Несмотря на то, что выслушивать подобное в свой адрес было невероятно тяжело, Аня не смела отрицать и перебивать. Потому что в глубине души признавала, что все это правда. Она знает его, но и он видит ее насквозь. Дима с самого начала знал, кто она такая. Что за человек. Да Аня этого, в общем-то, и не скрывала. Но он почему-то терпел. Столько времени он выносил ее «выходки», что сдержаться уже было трудно.
Брюнетка бесцельно слонялась по школе, стараясь обходить места скопления народа. Ее буквально воротило от мысли, что придется кому-то что-то объяснять. Естественно, правду она оставит при себе. Признаться, что Дима сорвался, означает сделать его для всех врагом номер один. Ведь никто так и не знал истинной причины их ссоры. И не узнает. Чем меньше народу в курсе, тем меньше крови в итоге прольется.

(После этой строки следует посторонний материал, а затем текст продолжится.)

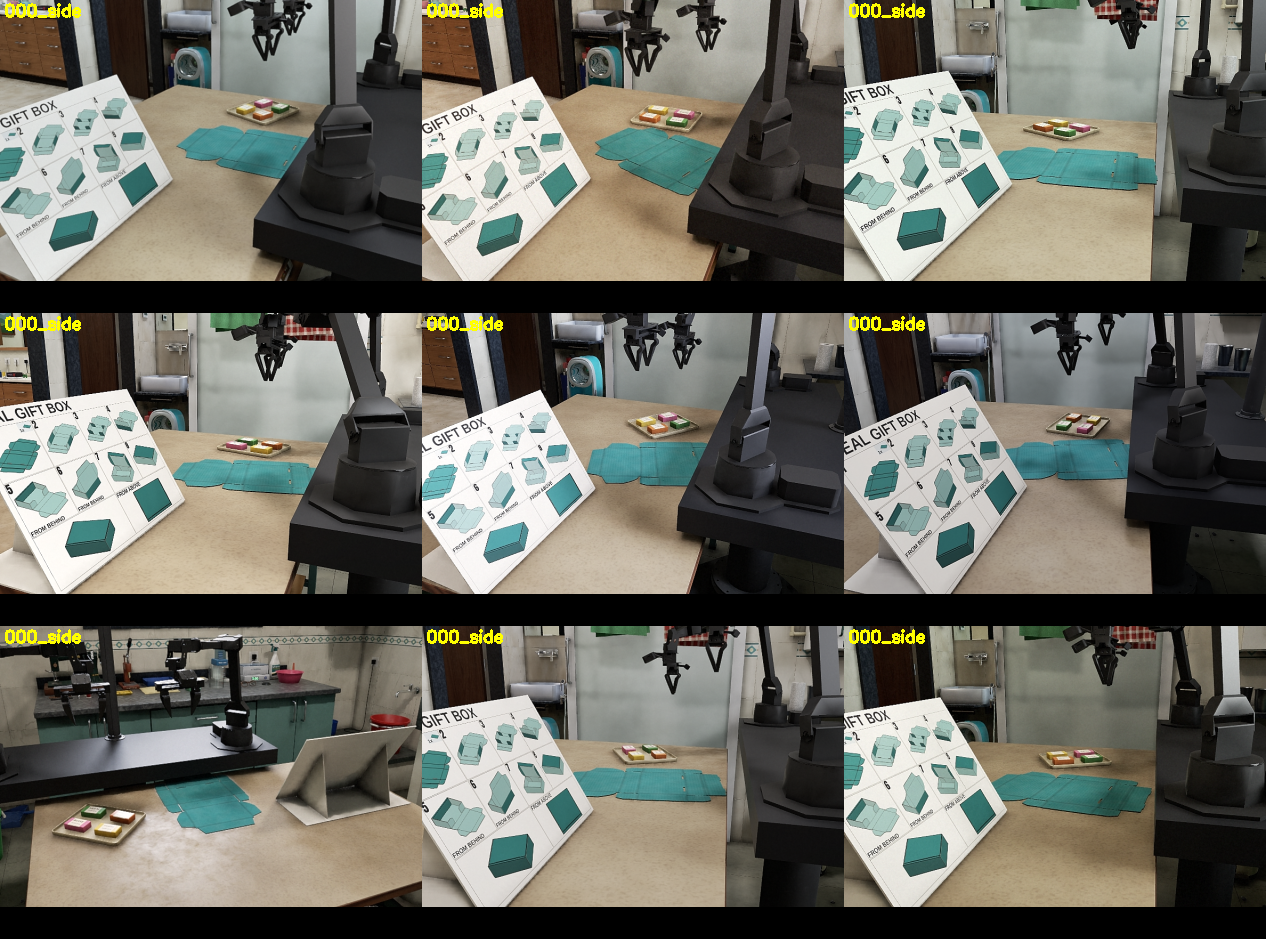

Вскоре девушке удалось найти себе занятие, потому что от хождения туда-обратно помутнело в глазах и кружилась голова. В библиотеке Аня наткнулась на группу ребят во главе с Петей Синицыным, которые упорно пытались разобраться в падежах и склонениях немецкого языка. Брюнетка великодушно согласилась им помочь, надеясь, что смена деятельности поможет на некоторое время забыть о своих душевных терзаниях. Так и вышло: через полчаса Аня больше не могла думать ни о чем, кроме как о недальновидности одноклассников. Они вовсю пытались понять хоть что-нибудь из того, что втолковывала им девушка, однако продвинуться хотя бы на шаг удалось лишь к закрытию библиотеки. Наказав нерадивым ученикам провести ночь в обнимку с учебником, Аня с чувством выполненного долга поползла к себе в спальню. Никогда прежде она не ощущала такую усталость. Даже после пятикилометрового кросса по стадиону под руководством Степанова.
Девушка решила, что это и к лучшему: можно сослаться на плохое самочувствие и избежать «серьезного» разговора с подругами. Открыв дверь и изобразив на лице великие мучения, Аня вошла в комнату. Софи и Света, до этого сидевшие на кровати последней и что-то бурно обсуждавшие, заметив подругу, сорвались с места и нацепили маски беззаботности. Брюнетка подозрительно посмотрела на обеих по очереди. Те тоже искоса поглядывали на Аню.
— Что? — спросила, наконец, девушка.
— Ничего, — пожала плечами Софи и закопалась в тетрадях.
— О чем вы говорили?
— Да так. Об экзаменах, — не поднимая головы из-за стола, ответила староста.
Аня фыркнула. Черта с два она им поверит.
— Света?.. — Аня повернулась к блондинке, зная, что ту расколоть можно в два счета. Слишком честной она была.
На лице Светы была явно выражена борьба, кипящая в голове. Она закусила нижнюю губу и смотрела то на Софи, то на Аню, не зная, чью сторону принять. Староста предостерегающе сжала в руках подушку.
— Блин, я так не могу, — блондинка сдалась под натиском темных Аниных глаз. Та мысленно возликовала. — Надо сказать, — обратилась она уже к Софи. — Она все равно узнает, так лучше пусть от нас.
— Да что узнаю? — вскипела Аня. Она терпеть не могла, когда у нее под носом плели интриги.
— Слушай, мы не уверены, что этим слухам можно верить. Возможно, кто-то просто хочет насолить тебе и… — начала Софи, сцепляя ладони в замок.
— Черт, говорите уже!
— Дима был с другой девушкой, — выпалила Света и скрестила пальцы, словно боясь Аниного гнева.
— В каком плане?
— В… том самом. Мне жаль, Аня, — произнесла Софи, обращая взгляд, полный сострадания, к подруге.